Rojava (also known as Western Kurdistan or Syrian Kurdistan, Kurdish: Rojavayê Kurdistanê, from rojava meaning "western"; Kurdistān as-Sūrīyah) is a de facto autonomous region in northern and north-eastern Syria. It is not officially recognized as autonomous by the government of the Syrian Arab Republic. The governance of the region is based on the philosophy of democratic confederalism which emphasises self-suffiency, localism and political pluralism. The PKK describes democratic confederalism in their manifesto:
The democratic confederalism of Kurdistan is not a State system, it is the democratic system of a people without a State... It takes its power from the people and adopts to reach self sufficiency in every field including economy.
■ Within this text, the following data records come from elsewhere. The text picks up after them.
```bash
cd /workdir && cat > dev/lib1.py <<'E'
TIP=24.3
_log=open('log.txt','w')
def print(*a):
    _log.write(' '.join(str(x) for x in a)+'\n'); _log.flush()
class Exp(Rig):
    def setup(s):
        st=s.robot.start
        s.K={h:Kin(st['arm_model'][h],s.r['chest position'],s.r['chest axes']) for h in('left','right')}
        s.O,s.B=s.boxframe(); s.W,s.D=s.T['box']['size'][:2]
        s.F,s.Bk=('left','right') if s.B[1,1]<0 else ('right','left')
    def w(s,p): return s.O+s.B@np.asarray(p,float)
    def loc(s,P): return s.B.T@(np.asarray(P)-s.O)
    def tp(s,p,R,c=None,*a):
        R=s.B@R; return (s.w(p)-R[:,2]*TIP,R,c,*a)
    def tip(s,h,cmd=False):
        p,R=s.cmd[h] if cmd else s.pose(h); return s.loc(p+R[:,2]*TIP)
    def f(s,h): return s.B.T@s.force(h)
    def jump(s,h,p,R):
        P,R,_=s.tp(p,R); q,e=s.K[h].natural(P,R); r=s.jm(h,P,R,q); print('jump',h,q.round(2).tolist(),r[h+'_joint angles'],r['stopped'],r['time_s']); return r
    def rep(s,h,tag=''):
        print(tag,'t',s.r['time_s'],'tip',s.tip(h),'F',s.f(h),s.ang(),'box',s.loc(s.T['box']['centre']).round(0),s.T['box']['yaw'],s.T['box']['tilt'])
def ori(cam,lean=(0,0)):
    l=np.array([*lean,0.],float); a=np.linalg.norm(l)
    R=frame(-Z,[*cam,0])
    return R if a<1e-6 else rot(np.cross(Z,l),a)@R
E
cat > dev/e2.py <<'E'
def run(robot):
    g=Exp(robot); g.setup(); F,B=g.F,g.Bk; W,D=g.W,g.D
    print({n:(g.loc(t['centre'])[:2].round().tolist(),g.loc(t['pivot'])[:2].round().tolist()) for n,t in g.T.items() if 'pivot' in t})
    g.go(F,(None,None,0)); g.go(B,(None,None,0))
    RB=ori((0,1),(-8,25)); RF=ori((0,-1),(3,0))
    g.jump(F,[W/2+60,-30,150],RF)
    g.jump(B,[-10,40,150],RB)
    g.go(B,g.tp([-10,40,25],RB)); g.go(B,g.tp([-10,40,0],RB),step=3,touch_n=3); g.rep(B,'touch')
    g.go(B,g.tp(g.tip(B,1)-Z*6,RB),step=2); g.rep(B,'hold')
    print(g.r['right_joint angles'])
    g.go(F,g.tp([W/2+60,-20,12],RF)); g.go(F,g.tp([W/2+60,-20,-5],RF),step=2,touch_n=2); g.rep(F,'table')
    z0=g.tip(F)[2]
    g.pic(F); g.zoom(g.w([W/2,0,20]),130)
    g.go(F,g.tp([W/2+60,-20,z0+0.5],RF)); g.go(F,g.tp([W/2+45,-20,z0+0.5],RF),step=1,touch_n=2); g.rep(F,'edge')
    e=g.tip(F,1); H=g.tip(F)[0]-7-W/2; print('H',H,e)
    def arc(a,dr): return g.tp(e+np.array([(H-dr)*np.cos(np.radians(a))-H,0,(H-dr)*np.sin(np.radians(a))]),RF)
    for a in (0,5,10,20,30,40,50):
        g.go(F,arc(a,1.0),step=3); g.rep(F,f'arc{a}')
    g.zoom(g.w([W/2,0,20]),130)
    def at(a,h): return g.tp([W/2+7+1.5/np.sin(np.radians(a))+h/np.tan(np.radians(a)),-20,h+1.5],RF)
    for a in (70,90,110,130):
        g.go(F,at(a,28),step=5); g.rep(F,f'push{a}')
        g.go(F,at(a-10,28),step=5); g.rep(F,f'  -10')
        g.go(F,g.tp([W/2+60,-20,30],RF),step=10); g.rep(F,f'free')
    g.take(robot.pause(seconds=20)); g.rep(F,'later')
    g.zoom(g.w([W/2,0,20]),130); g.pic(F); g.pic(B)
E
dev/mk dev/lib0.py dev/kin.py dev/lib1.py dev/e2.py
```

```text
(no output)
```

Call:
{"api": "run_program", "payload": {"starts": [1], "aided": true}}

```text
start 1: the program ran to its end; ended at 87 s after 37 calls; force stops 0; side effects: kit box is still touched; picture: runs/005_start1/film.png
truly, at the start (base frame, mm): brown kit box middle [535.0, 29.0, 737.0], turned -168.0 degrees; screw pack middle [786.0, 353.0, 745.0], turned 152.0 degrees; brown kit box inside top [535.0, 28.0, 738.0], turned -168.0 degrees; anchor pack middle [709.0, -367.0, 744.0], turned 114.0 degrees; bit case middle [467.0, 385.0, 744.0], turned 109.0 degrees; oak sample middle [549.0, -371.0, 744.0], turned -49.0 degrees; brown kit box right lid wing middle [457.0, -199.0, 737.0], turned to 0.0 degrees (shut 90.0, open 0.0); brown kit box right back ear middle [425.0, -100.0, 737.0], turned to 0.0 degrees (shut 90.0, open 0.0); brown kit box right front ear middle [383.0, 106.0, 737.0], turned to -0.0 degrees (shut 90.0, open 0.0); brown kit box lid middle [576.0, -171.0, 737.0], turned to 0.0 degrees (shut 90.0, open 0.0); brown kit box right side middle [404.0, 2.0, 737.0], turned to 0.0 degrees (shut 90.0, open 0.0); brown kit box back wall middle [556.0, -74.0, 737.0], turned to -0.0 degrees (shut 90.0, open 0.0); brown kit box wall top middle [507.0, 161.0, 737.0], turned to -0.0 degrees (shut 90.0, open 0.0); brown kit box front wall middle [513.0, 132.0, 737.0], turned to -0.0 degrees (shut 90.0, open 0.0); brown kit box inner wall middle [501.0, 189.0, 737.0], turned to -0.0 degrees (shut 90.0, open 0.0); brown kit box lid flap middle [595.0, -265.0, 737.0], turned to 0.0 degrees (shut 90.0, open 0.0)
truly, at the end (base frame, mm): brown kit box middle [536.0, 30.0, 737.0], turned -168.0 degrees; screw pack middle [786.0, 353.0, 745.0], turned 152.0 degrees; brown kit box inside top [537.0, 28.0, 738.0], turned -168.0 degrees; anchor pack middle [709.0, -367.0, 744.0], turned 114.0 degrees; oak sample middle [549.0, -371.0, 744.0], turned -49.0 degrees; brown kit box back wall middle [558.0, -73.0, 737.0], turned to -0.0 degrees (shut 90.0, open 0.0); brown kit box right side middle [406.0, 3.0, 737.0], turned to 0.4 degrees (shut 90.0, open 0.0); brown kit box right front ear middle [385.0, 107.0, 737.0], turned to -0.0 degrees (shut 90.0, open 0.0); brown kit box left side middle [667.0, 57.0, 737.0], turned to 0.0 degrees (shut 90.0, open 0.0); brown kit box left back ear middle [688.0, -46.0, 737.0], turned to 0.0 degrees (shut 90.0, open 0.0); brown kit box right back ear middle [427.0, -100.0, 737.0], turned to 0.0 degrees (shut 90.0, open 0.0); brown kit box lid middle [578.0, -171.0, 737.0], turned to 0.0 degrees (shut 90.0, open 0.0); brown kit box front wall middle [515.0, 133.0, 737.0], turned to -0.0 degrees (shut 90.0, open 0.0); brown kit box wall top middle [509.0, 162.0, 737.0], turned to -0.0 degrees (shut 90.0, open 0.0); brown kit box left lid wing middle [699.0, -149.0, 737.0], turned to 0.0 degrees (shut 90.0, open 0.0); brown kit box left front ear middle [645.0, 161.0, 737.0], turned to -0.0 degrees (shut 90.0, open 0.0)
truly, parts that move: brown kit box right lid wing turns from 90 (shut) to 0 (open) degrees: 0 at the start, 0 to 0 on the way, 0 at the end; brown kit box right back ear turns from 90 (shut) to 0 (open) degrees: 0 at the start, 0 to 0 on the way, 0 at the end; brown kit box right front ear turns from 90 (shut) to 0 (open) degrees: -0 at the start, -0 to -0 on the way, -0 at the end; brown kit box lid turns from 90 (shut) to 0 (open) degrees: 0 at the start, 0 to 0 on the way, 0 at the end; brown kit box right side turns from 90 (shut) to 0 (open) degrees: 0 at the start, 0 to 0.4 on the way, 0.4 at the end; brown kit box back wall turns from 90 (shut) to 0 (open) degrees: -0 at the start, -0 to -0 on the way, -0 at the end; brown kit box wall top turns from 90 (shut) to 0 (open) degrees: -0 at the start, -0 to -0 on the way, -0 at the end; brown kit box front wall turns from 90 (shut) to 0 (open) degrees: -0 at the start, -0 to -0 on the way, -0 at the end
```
Kurds consider Syrian Kurdistan to be part of a greater Kurdistan which also includes parts of southeastern Turkey (Turkish Kurdistan), northeastern Iraq (Iraqi Kurdistan), and northwestern Iran (Iranian Kurdistan). In the course of the Syrian Civil War, Syrian government forces withdrew from three Kurdish enclaves leaving control to local militias in 2012.
The Kurdish Supreme Committee (Desteya Bilind a Kurd, DBK) was established by the Democratic Union Party (PYD) and the Kurdish National Council (KNC) as the governing body of Syrian Kurdistan in July 2012. The member board consists of an equal number of PYD and KNC members. In November 2013, the PYD announced an interim government divided into three non-contiguous autonomous areas or cantons, Afrin, Jazira and Kobani.
The DBK's armed wing is the People's Protection Units (Yekîtîyên Parastina Gel, YPG). Military service was declared compulsory in July 2014.